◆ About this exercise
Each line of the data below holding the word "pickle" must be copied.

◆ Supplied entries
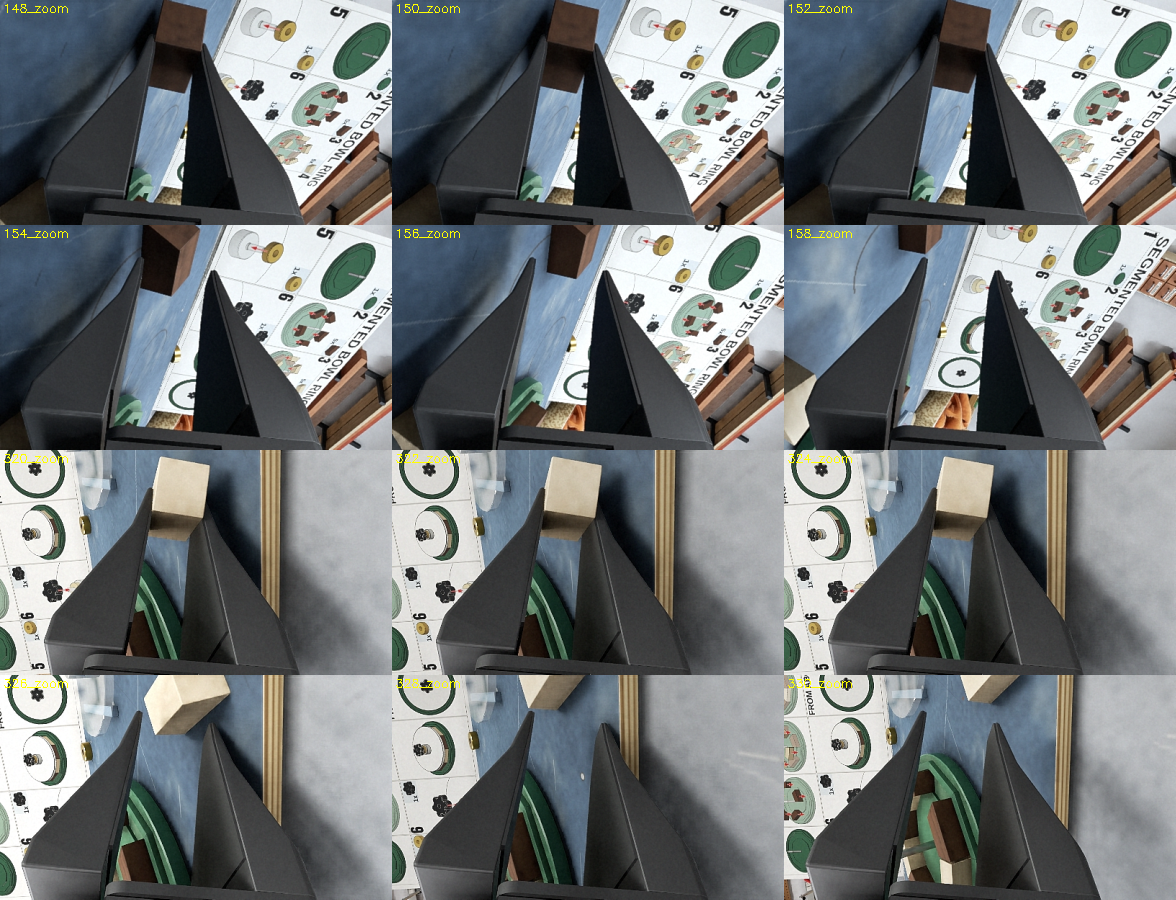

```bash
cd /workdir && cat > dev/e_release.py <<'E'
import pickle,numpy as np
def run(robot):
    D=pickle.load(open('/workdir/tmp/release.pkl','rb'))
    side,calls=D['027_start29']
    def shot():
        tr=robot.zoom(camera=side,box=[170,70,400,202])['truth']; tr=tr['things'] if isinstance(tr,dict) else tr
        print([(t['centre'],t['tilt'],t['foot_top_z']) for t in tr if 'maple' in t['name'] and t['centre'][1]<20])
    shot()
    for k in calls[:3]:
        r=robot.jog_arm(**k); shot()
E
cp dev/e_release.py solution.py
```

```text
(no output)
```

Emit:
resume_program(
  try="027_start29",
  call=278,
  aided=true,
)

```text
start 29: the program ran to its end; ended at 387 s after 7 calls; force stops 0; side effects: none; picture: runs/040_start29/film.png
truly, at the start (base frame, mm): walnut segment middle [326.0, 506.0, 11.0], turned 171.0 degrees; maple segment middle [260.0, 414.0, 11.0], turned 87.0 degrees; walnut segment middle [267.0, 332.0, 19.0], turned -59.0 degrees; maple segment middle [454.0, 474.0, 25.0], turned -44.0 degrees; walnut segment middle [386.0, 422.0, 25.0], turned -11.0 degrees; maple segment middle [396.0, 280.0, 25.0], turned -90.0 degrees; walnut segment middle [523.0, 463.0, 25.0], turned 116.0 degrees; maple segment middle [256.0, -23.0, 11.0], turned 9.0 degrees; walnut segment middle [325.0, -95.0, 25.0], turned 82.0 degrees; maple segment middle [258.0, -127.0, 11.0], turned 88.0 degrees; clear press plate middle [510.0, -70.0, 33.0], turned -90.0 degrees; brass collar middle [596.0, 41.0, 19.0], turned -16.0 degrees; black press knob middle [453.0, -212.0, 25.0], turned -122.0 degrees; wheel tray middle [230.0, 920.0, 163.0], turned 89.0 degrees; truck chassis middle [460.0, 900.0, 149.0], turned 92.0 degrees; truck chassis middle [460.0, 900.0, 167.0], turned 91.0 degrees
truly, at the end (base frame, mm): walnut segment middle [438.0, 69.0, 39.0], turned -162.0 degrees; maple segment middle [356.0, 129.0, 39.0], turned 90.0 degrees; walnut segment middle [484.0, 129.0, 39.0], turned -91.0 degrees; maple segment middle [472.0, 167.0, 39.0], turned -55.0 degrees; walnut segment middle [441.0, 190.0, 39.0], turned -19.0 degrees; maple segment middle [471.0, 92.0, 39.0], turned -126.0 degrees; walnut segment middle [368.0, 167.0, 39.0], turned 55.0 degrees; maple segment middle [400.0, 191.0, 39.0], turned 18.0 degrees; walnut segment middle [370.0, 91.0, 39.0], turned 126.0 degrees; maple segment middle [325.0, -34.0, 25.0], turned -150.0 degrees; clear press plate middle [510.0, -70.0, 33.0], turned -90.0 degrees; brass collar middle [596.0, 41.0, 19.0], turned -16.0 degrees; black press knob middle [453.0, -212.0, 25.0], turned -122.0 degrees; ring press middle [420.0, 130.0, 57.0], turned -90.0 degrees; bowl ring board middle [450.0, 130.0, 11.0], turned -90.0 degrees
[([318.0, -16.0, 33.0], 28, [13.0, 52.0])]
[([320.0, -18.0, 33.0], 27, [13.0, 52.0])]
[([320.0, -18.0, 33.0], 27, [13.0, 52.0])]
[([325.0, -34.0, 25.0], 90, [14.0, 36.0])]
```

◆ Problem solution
import pickle,numpy as np
    D=pickle.load(open('/workdir/tmp/release.pkl','rb'))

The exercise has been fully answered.